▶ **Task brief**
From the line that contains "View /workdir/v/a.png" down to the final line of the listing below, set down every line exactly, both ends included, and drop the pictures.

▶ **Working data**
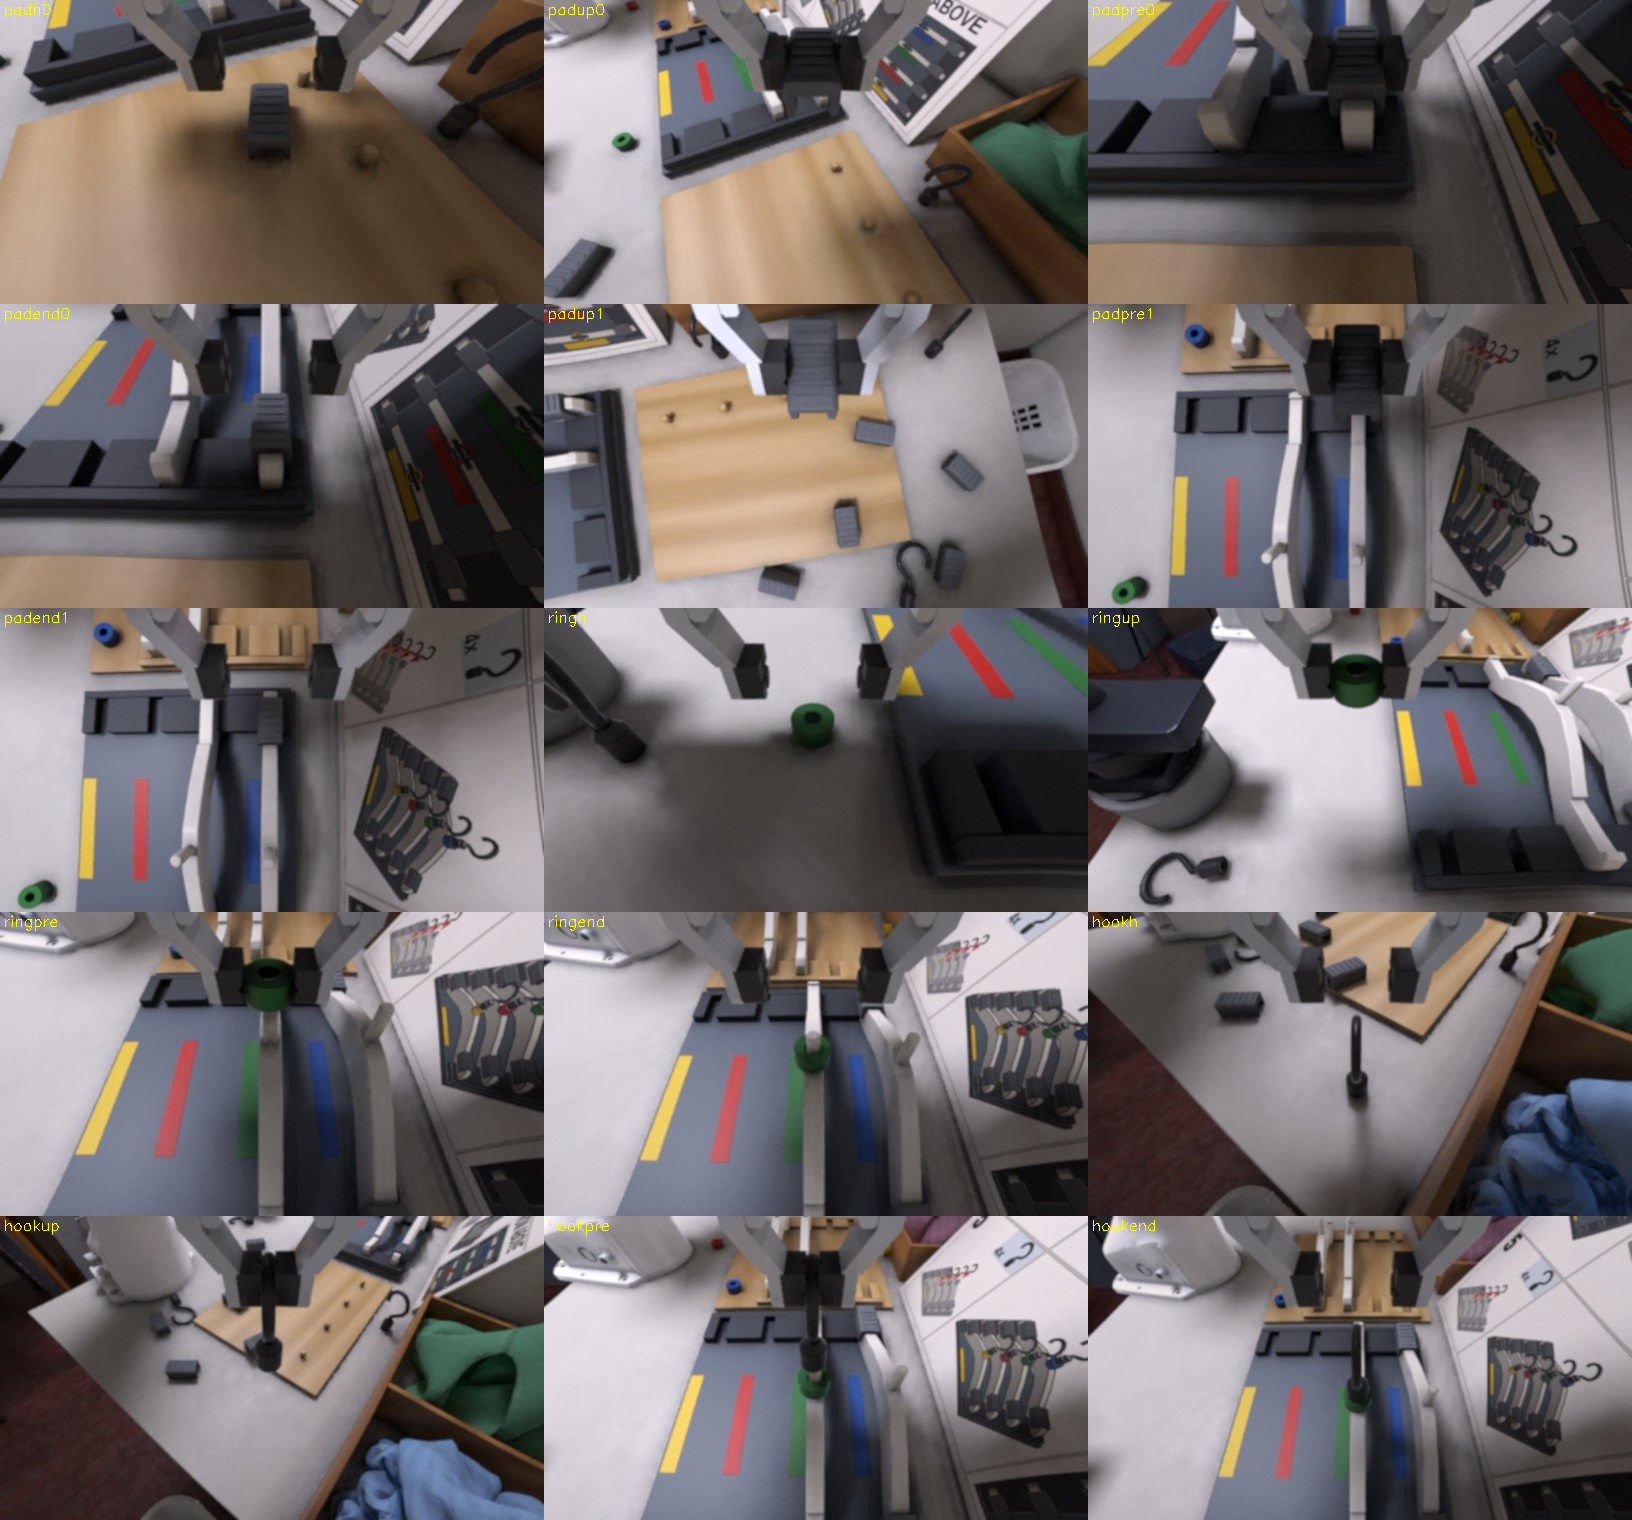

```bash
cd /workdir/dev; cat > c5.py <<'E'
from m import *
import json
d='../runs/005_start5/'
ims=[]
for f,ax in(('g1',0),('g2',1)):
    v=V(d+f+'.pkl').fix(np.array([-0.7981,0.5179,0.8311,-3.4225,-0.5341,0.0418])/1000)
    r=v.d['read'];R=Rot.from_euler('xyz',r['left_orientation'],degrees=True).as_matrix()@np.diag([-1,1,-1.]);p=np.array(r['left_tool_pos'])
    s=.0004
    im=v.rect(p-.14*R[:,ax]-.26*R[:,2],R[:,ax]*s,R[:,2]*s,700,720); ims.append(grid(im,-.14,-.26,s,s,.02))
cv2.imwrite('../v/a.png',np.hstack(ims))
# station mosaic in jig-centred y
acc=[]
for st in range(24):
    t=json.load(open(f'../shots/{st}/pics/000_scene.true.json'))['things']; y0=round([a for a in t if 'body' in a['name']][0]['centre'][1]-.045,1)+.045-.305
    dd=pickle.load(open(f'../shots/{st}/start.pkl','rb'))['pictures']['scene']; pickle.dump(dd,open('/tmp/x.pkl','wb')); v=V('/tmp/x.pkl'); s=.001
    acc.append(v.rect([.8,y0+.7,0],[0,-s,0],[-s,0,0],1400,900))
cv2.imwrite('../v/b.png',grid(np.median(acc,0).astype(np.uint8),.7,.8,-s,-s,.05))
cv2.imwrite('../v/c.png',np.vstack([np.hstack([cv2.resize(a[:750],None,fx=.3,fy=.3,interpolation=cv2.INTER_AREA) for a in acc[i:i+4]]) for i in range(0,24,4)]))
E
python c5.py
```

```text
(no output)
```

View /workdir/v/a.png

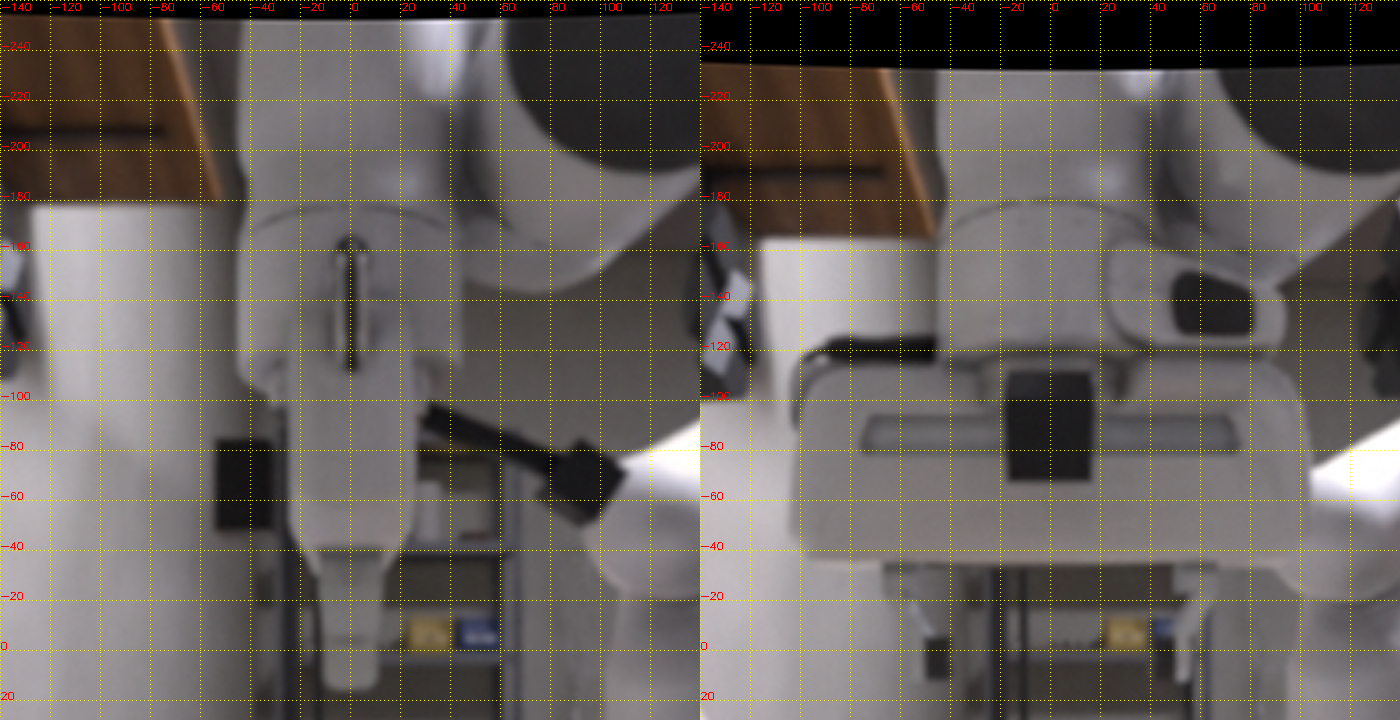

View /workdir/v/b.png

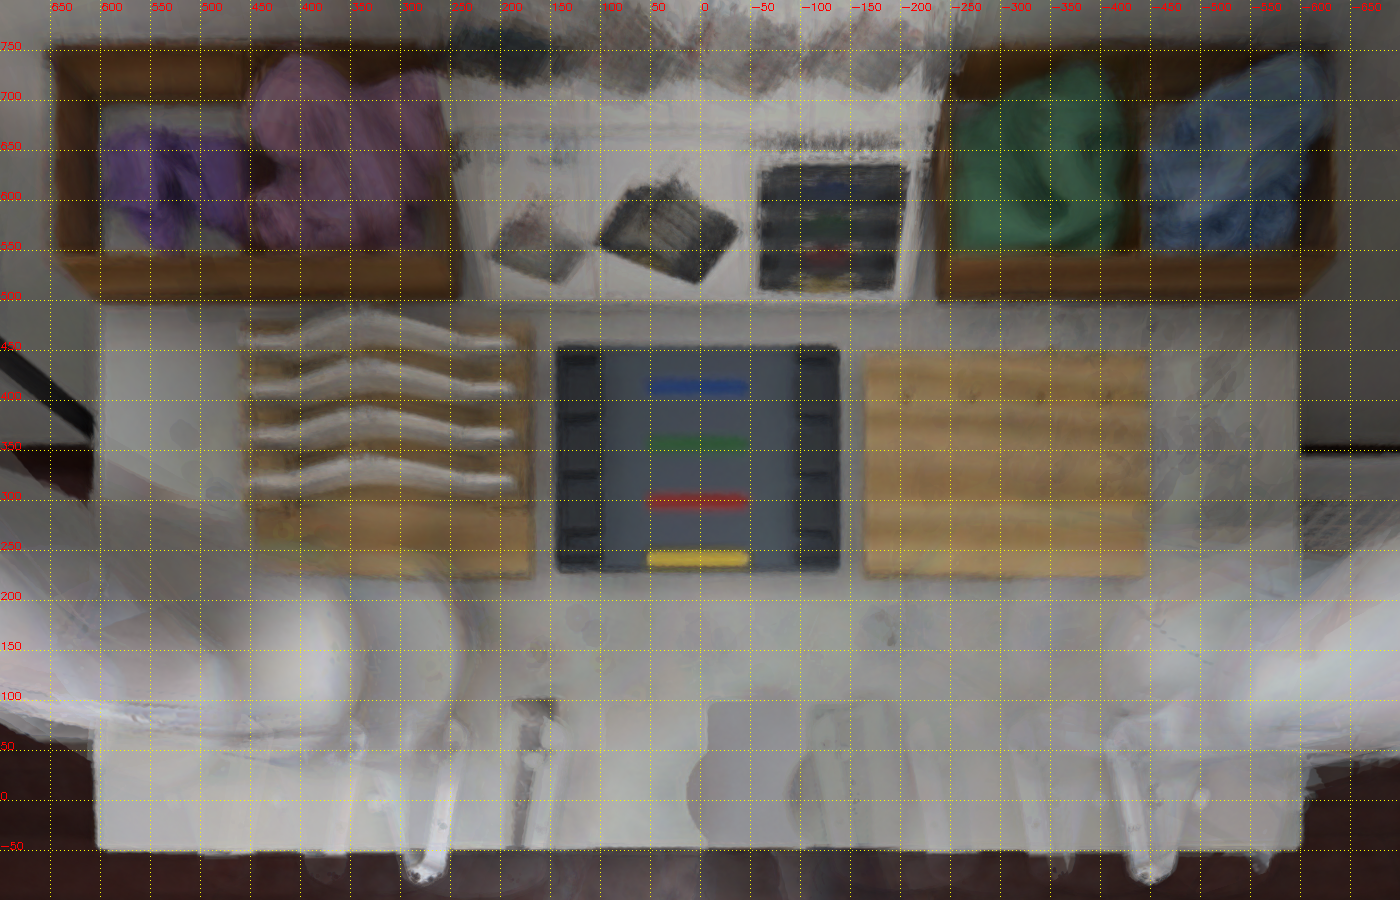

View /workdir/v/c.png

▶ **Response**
View /workdir/v/a.png


View /workdir/v/b.png


View /workdir/v/c.png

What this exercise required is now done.